Democracy among the 'Yankees' as well as all North-Americans who are free from a servile respect for simple rank and money, is something very different from that mere form which Brougham, and with him nearly all Europe, believe it to be. We are not Frenchmen, or Englishmen, or Orientals, to quietly sit down under any kind of government which chance may impose, and exclaim: 'It is fate.' Democracy with us is not the mere form which they imagine. It is, like the English government, like the German, like the Pachalik of the Oriental, something as much a part of us as our national physiognomy. A very great proportion of the Englishmen who come here, remain flunkeys to the end—an American, other than a soul-diseased disciple of Richmond sociology, or some weak brother or sister dazed by court ball-tickets—quite as generally remain a despiser of men who acknowledge other men as their betters by mere birth. A love of freedom is in our blood, in our life, in our habits.
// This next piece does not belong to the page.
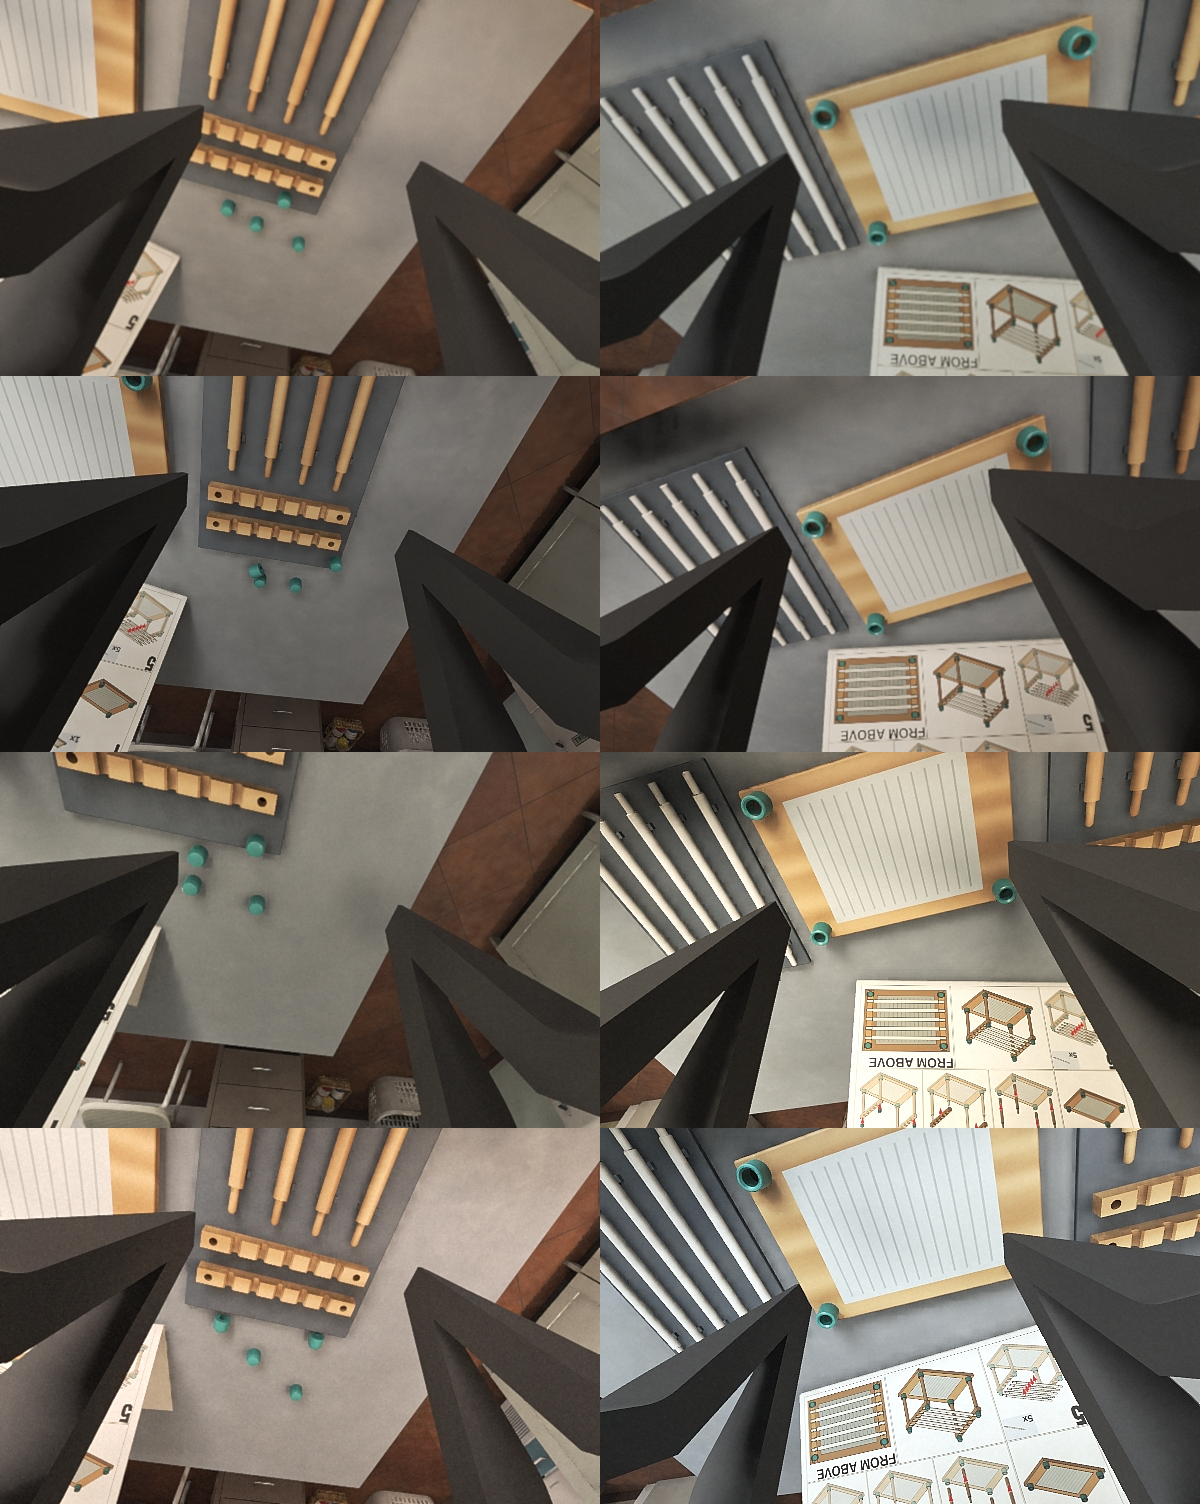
We are fond, it is true, of temporarily lionizing great people, but we soon reduce them to our own level. America has shaken down more eminencies into notorieties than any other country in the world—it is a severe and terrible ordeal for great foreigners. Our eagerness to behold them is simply a keen curiosity and a natural love of amusement which is soon appeased. An American would crowd foremost to see Queen Victoria for the first time in his life—the second opportunity would be neglected. But the London shop-keeper who has seen that lady perhaps hundreds of times, still rushes out in wild haste, with eyes wide open, to behold her when she drives past. 'They can never get enough of it.' As one of their own writers has observed, a London tradesman may have been swindled a hundred times by real or sham noblemen, and yet no sooner does some flaunting cheat with the air noble enter his shop, than the cockney bows low and implores patronage with a cringing zeal only equaled by his 'uppishness' to humbler customers.